В старости, в возрасте равнодушия, когда уже невозможно ни доставление, ни получение других видов наслаждения, каким величайшим его источником является чтение и размышление! Какое наслаждение видеть каждый день, как на твоих глазах, твоими руками создается и вырастает работа, которая будет приводить в восторг будущие поколения и даже современников! «Я бы хотел,— так сказал мне однажды человек, тщеславию которого льстило то, что он писатель,— проводить всю свою жизнь в хождении от своего дома к типографу и обратно». И разве не был он прав? Найдется ли нежная мать, которая была бы более счастлива от того, что произвела на свет прекрасного ребенка, чем автор, который удостаивается рукоплесканий за свои произведения?

Но зачем столько прославлять наслаждение, испытываемое от умственных занятий?! Кто не знает, что это -благо, не вызывающее, подобно другим благам жизни, ни отвращения, ни беспокойства; неисчерпаемое сокровище, самое надежное противоядие против жестокой скуки, сопровождающей нас повсюду, следующей за нами по пятам?! Счастлив тот, кто сумел разбить цепи всех своих предрассудков; только такой человек может испытать наслаждение во всей его чистоте; только он один может испытать приятное спокойствие духа, полное удовлетворение сильной, но нечестолюбивой души, которое и есть если не самое счастье, то источник его.

Остановимся на минуту, чтобы осыпать цветами путь великих людей, которых, подобно вам, Минерва увенчала бессмертным плющом.
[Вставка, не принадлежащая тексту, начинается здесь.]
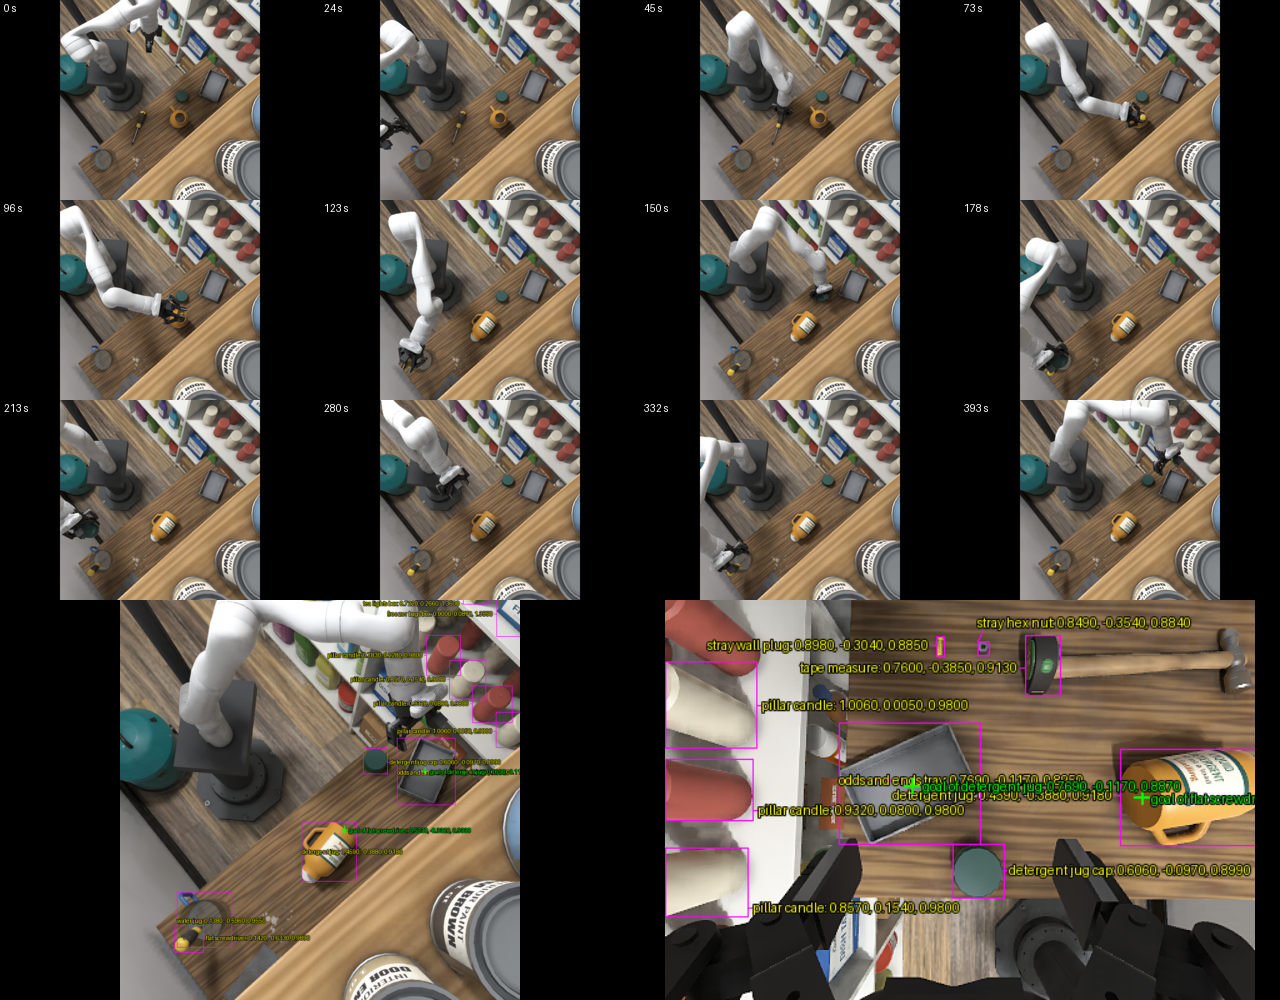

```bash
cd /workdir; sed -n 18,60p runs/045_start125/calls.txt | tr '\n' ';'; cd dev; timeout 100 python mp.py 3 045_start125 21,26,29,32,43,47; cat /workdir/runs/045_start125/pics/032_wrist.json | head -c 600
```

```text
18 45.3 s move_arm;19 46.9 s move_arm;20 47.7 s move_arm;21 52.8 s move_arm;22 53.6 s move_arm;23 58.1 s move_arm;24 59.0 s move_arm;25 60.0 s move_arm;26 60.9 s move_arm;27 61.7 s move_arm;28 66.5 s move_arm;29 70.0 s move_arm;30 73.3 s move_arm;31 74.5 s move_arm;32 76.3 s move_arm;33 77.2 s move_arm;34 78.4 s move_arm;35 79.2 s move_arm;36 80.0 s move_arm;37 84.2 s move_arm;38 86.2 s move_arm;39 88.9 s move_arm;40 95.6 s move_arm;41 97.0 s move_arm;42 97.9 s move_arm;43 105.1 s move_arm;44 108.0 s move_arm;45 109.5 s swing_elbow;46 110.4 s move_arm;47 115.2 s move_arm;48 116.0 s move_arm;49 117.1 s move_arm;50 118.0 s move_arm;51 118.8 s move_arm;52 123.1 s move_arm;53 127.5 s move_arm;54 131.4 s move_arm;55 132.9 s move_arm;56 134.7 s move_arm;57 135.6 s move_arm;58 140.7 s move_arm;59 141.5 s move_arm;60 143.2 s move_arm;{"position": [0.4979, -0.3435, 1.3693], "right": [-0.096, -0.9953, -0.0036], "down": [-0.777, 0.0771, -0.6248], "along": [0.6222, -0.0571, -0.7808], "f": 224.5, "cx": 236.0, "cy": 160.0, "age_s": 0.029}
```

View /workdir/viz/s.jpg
Вот Флора, приглашающая вас вместе с Линнеем подняться по новым тропам на ледяную вершину Альп, чтобы восхититься садом, посаженным руками природы под снежной горой, — садом, который некогда составлял все наследство знаменитого шведского профессора. Оттуда вы спуститесь в луга, цветы которых ожидают Линнея, чтобы он привел их в порядок, которым до того времени они как будто пренебрегали. [5]

А вот Мопертюи, гордость французской нации, нашедший себе оценку в другой[6]! Он встает из-за стола величайшего из королей, которым любуется и которому дивится вся Европа. Куда он направляется? — В Совет природы, где его ожидает Ньютон.
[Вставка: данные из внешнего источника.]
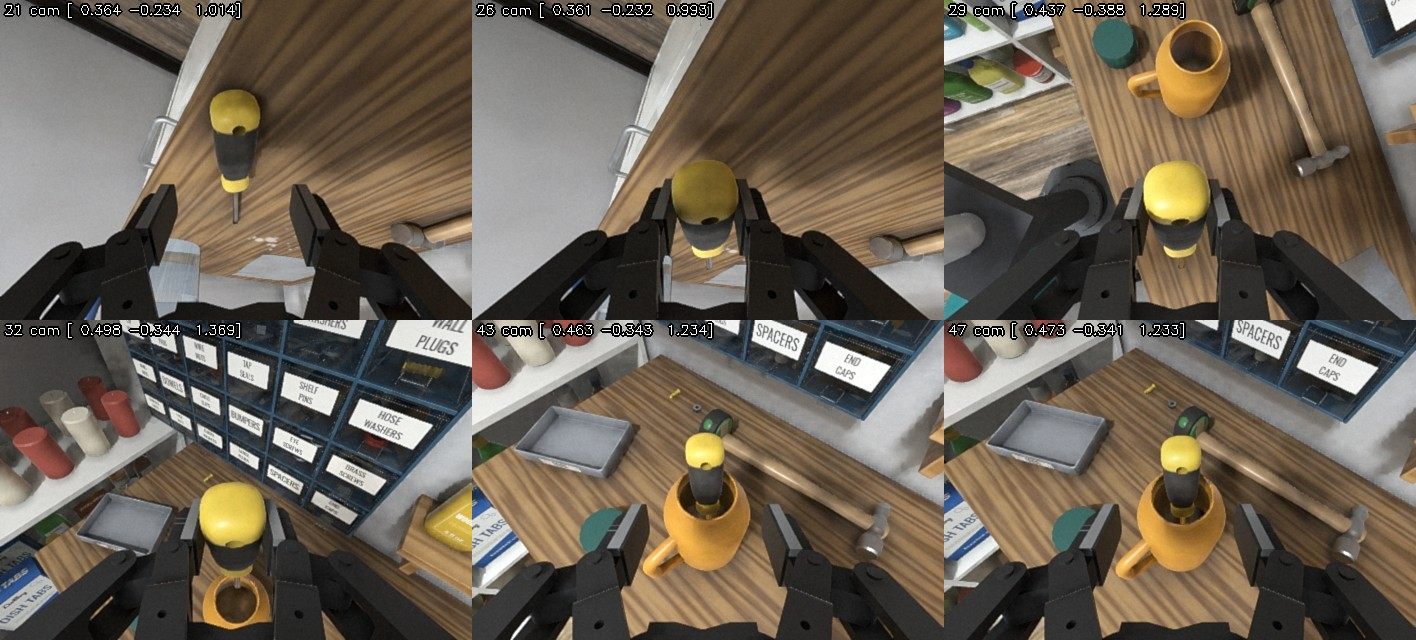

Что можно сказать о химике, геометре, физике, механике, анатоме и т. п.? Последний испытывает, исследуя мертвого человека, почти такое же наслаждение, какое испытали люди, давшие ему жизнь.

Но все это уступает великому искусству врачевания. Врач является единственным философом, имеющим заслуги перед своей родиной, — это было сказано еще до меня. Он появляется, подобно братьям Елены[7], при всех бурях жизни. Что за волшебство и очарование! Один только вид его успокаивает кровь, возвращает мир взволнованной душе и возрождает сладкую надежду в сердцах несчастных смертных. Он возвещает жизнь и смерть, подобно астроному, предсказывающему затмение. У каждого в руках освещающий путь факел. Но если духу было радостно найти законы, управляющие им, — какое торжество вы испытываете при каждом удачном опыте, какое торжество, когда действительность оправдывает вашу смелость!
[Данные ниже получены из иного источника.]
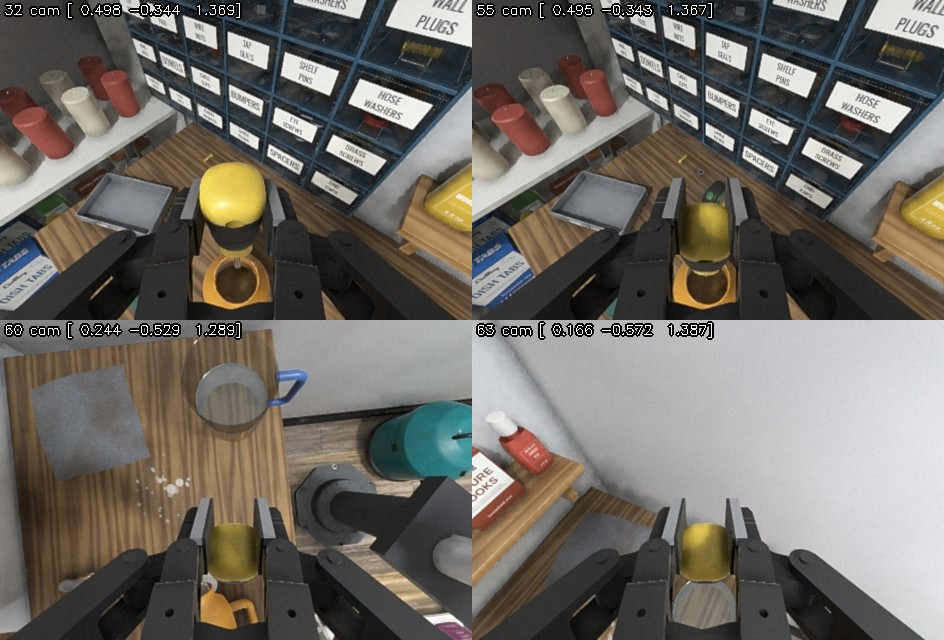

Итак, первая польза от наук — это польза от упражнения в них; само по себе это уже действительное и прочное благо. Счастлив тот, кто имеет вкус к умственным занятиям! Еще более счастлив тот, кому удается при помощи их освободить свой ум от иллюзий, сердце — от тщеславия. Это — желанная цель, которой вы достигли еще в нежном возрасте при помощи мудрости, тогда как множество педантов после полувека бессонных ночей и трудов, согбенные больше под тяжестью предрассудков, чем под тяжестью времени, по-видимому, научились всему, чему угодно, но только не мыслить. Эта последняя наука поистине очень редко встречается среди ученых, хотя она должна была бы быть, казалось бы, плодом всех других наук. Я с самого детства упражнялся именно в этой науке. А теперь, милостивый государь, судите вы, насколько я в ней преуспел; пусть эта благоговейная дань моей дружбы навеки сблизит меня с вами.